Meta’dan Süper Zekâ Hamlesi geldi, Hyperion ve Prometheus ile Yeni Bir Dönem Başlıyor.
Meta’nın kurucusu Mark Zuckerberg, yapay zekâ alanında radikal bir vizyon ortaya koyarak önümüzdeki yıllarda “yüz milyarlarca dolar” harcamayı planladıklarını duyurdu. Bu yatırımın merkezinde ise dev ölçekli yapay zekâ veri merkezleri yer alıyor. Zuckerberg, bu adımla yapay genel zekâda liderliği OpenAI ve Google’ın elinden almayı hedefliyor.
Hyperion ve Prometheus Nedir?
Meta’nın yeni nesil yapay zekâ altyapısının temel taşlarını oluşturan iki büyük tesisin ilki Prometheus. Ohio’da kurulacak olan bu merkez, 2026 yılında faaliyete geçecek ve 1 gigawatt kapasiteye sahip olacak. Asıl dev proje ise Louisiana’da yükseliyor: Hyperion. Manhattan büyüklüğündeki alana yayılarak toplam 5 gigawatt enerji tüketimine ulaşacak olan bu merkez, Meta’nın bugüne kadar gerçekleştirdiği en büyük fiziksel yatırım olacak.

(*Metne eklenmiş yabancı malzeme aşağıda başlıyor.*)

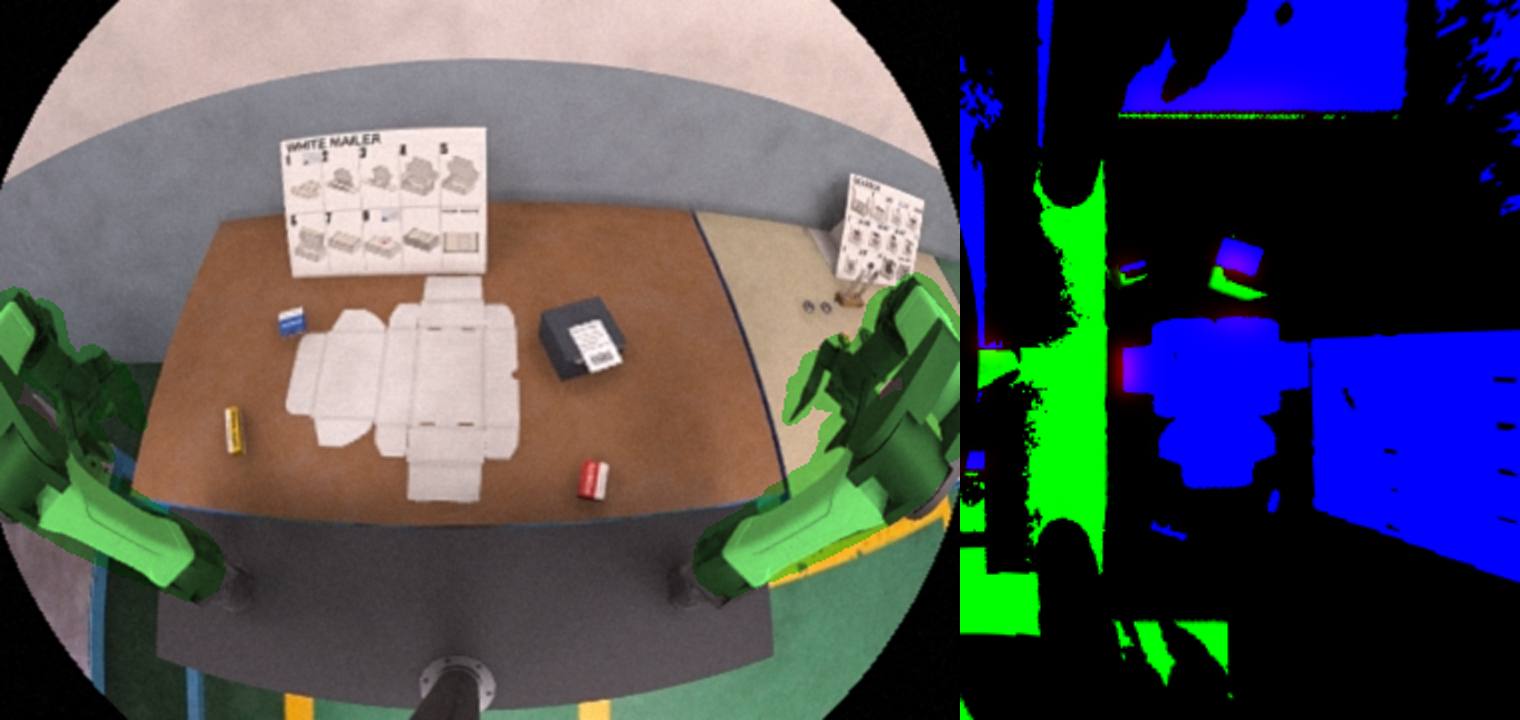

Bu merkezler, sıradan veri merkezlerinin çok ötesinde, süper zekâ modelleri için inşa edilen birer “yapay zekâ kampüsü” olarak konumlanıyor. Meta, bu hedefe ulaşmak için dünyanın önde gelen yapay zekâ uzmanlarını yüksek maaş paketleri ve benzeri görülmemiş imza bonusları ile kadrosuna katıyor. Hatta inşaat sürecini hızlandırmak adına ön üretimli modüller kullanılıyor; bazı durumlarda yapay zekâ kümeleri geçici olarak çadırlarda barındırılıyor. Tüm bunlar, Zuckerberg’in “kurucu moduna” geçtiğinin ve hiçbir detayı şansa bırakmadığının göstergesi.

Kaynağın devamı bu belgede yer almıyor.